A theranostic agent combines diagnostic imaging and therapeutic functions in a matched pair — typically a radiolabeled molecule that can first be used for PET or SPECT imaging to confirm target expression, then administered in a therapeutic formulation using a different radionuclide to deliver tumor-localised radiation. FAP-targeted theranostics follow the same paired-isotope paradigm established by PSMA-targeted agents such as lutetium-177-PSMA-617, which received FDA approval in 2022 for metastatic castration-resistant prostate cancer.
The Radionuclide Toolkit: Diagnostic and Therapeutic Isotopes in FAP Antibody Programs
FAP-targeted radiolabeled antibody programs use distinct radionuclides for imaging versus therapy, with the choice of isotope dictating the clinical application, dosimetry, and manufacturing requirements. The radionuclide landscape for anti-FAP antibodies spans at least seven isotopes across both modalities.

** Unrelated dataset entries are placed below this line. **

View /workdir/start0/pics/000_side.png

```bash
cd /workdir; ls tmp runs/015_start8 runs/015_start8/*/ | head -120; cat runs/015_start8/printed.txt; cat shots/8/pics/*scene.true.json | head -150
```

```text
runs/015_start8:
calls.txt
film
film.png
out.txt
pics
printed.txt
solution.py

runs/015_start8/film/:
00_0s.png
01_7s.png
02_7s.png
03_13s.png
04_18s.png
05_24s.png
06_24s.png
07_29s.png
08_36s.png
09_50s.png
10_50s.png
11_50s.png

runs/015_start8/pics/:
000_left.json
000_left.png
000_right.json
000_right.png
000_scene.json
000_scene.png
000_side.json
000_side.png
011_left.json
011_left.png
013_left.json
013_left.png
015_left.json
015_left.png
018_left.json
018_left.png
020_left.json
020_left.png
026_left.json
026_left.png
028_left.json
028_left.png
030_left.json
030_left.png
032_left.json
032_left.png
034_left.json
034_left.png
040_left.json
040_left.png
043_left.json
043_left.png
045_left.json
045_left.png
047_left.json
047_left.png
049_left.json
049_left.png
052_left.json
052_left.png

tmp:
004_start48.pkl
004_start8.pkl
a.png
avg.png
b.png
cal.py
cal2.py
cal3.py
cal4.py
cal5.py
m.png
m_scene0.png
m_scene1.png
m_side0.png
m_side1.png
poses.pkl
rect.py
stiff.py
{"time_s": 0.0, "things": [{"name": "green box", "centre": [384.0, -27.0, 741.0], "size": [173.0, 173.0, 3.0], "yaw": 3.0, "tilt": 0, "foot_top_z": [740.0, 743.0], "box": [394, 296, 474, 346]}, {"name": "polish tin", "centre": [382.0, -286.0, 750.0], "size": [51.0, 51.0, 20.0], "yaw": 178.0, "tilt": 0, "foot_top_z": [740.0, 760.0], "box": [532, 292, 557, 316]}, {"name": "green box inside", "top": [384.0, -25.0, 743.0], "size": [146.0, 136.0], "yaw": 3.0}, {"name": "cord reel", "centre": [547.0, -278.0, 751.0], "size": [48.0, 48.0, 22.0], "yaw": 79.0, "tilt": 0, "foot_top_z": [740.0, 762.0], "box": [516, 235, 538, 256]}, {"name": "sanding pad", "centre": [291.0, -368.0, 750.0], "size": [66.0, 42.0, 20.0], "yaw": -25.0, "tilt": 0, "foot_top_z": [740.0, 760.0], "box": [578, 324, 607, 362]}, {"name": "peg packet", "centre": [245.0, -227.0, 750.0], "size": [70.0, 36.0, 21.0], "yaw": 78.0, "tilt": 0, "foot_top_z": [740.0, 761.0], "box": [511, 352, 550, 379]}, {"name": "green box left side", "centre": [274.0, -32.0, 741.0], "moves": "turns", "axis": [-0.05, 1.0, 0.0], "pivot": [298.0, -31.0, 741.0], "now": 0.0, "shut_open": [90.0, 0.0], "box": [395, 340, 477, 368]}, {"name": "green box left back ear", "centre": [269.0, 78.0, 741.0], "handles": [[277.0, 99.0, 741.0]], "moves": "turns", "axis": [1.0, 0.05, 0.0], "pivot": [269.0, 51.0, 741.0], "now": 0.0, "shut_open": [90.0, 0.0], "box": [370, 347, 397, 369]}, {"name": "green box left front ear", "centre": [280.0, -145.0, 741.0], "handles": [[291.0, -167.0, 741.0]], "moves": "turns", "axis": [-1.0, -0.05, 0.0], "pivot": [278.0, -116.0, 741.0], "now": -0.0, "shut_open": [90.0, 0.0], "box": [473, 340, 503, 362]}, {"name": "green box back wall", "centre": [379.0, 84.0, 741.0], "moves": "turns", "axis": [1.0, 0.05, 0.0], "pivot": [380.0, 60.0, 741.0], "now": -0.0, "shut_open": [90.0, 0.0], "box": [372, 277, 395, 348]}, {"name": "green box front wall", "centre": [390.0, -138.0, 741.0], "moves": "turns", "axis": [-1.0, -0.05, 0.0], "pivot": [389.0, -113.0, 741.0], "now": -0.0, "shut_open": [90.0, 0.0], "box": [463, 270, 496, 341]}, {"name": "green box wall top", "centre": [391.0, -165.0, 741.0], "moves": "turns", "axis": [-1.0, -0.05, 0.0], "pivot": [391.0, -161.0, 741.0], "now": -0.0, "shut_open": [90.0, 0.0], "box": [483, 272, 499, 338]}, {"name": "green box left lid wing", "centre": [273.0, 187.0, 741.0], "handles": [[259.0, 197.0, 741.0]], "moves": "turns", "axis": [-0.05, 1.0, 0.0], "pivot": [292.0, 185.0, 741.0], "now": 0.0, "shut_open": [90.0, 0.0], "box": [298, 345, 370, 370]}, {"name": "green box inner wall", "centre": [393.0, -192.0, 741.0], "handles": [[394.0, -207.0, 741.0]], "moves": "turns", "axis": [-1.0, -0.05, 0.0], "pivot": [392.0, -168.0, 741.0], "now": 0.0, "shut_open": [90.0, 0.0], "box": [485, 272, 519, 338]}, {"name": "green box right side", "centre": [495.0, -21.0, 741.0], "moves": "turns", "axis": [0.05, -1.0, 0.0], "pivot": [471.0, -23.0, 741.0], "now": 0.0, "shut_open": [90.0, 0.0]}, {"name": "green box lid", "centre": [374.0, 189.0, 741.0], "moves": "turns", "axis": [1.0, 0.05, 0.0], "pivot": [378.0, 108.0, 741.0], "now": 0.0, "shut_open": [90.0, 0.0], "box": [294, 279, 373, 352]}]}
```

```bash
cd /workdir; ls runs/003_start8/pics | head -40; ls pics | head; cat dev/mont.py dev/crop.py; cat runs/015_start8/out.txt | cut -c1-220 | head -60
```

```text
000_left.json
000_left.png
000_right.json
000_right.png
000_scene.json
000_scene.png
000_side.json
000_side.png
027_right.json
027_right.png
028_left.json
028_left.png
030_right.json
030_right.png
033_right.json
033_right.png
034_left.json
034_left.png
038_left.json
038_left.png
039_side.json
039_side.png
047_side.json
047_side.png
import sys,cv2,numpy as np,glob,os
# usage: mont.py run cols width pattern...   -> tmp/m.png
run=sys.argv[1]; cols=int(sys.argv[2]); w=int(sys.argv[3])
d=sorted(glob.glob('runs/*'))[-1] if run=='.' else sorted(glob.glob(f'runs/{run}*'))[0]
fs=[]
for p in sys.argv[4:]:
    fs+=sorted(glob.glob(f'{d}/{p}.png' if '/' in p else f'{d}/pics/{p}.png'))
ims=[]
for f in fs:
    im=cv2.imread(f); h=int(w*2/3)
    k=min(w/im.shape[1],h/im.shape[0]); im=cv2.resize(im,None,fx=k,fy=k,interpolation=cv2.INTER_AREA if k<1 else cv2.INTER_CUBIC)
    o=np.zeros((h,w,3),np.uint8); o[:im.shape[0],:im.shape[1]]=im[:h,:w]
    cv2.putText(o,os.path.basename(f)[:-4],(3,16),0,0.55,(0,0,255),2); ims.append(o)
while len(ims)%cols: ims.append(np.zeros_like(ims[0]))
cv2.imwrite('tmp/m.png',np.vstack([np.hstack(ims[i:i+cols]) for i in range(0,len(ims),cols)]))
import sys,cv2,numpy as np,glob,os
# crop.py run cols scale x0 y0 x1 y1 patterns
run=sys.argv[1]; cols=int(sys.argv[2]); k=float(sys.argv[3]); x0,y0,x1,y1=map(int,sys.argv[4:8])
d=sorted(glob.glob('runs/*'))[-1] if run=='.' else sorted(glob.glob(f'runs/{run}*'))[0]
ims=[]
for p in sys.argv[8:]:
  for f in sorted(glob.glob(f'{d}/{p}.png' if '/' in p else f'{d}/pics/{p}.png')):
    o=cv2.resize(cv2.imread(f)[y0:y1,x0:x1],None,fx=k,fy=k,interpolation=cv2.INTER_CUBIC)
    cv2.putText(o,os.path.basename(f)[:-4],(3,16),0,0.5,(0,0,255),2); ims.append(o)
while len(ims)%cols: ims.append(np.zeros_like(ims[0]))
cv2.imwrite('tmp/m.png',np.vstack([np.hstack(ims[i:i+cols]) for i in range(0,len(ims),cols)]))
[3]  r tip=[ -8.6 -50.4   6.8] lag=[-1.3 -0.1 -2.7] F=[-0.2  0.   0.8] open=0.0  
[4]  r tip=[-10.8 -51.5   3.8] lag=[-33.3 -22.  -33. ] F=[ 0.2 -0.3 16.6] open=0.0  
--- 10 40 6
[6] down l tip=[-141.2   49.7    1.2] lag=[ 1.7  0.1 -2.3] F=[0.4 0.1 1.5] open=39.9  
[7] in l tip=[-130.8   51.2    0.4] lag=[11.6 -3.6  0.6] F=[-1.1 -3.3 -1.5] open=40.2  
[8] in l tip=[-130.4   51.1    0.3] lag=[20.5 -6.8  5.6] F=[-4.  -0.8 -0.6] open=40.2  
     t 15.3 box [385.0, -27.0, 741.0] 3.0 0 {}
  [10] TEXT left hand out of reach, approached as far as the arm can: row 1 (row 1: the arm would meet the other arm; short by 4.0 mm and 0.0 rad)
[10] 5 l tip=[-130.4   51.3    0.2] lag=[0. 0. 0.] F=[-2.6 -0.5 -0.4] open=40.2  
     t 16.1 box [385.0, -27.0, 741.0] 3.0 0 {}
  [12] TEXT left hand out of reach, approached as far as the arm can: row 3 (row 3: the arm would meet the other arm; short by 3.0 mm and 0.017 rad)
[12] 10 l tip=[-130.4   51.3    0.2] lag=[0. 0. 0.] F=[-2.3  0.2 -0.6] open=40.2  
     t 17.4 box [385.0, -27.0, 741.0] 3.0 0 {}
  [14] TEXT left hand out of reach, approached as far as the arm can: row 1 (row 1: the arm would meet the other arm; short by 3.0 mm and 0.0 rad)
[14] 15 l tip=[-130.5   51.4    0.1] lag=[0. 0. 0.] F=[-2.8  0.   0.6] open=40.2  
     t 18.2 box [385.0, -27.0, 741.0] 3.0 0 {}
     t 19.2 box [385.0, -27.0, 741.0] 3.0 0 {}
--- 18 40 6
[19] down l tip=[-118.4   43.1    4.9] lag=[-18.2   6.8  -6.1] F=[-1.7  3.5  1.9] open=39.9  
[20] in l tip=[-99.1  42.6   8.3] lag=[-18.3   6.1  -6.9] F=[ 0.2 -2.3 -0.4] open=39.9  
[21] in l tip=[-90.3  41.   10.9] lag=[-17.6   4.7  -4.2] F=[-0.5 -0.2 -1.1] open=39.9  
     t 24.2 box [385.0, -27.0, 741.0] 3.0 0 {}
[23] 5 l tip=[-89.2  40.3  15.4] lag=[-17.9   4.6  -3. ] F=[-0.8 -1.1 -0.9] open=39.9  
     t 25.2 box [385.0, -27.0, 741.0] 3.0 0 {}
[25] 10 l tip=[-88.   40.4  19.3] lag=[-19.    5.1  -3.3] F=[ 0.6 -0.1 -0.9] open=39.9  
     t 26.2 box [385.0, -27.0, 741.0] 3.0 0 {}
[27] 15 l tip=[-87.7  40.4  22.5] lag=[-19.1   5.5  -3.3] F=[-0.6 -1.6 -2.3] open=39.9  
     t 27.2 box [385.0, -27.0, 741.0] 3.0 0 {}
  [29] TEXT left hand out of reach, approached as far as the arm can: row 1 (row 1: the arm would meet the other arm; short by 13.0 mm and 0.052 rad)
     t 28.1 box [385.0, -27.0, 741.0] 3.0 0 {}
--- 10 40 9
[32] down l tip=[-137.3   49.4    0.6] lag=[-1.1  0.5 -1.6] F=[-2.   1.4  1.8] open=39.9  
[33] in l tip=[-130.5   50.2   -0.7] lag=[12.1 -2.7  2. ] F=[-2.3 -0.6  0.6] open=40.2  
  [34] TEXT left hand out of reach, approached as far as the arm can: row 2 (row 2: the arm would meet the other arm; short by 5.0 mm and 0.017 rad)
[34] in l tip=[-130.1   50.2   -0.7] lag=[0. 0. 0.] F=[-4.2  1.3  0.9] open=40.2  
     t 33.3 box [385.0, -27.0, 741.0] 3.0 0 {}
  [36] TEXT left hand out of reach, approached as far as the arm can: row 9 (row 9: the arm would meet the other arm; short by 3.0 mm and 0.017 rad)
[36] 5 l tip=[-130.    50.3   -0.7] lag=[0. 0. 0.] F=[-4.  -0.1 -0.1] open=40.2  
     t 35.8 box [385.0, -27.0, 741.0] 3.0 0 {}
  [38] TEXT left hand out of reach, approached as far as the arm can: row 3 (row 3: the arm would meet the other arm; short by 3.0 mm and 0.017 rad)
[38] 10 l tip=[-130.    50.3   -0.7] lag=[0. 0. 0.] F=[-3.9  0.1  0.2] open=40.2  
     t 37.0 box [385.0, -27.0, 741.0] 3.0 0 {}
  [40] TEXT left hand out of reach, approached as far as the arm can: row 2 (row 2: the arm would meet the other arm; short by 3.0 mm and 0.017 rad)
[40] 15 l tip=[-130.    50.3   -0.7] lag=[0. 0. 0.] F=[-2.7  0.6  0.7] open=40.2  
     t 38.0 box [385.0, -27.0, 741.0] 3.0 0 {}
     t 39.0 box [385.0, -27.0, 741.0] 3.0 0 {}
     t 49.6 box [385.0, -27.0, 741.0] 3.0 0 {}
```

For diagnostic immunoPET imaging, 89Zr and 64Cu are the most widely studied isotopes. A preclinical study of a 89Zr-labeled anti-FAP antibody — using deferoxamine (DFO) chelation — demonstrated specific uptake in FAP-expressing xenograft tumors with high tumor-to-background ratios in biodistribution and PET imaging studies, supporting its potential as a diagnostic imaging agent. The longer half-life of 89Zr (78.4 hours) is well matched to the slow pharmacokinetics of full IgG antibodies. 68Ga has also been explored for SPECT/PET applications with FAP-targeting molecules, as covered in Novartis AG’s patent portfolio.
On the therapeutic side, 177Lu is the most clinically advanced isotope for FAP-targeted radioimmunotherapy. Preclinical and early clinical evaluation of a 177Lu-labeled anti-FAP antibody demonstrated specific uptake in FAP-expressing tumors, tumor growth inhibition in xenograft models, and acceptable safety profiles in patients with advanced solid tumors. Alpha-emitting isotopes 225Ac and 213Bi — as well as lead-212 (212Pb) — are also covered in key patent filings, reflecting interest in higher-LET (linear energy transfer) radiotherapy for FAP-positive tumors. Memorial Sloan Kettering Cancer Center’s patent program explicitly covers 211At as well, extending the alpha-emitter toolkit.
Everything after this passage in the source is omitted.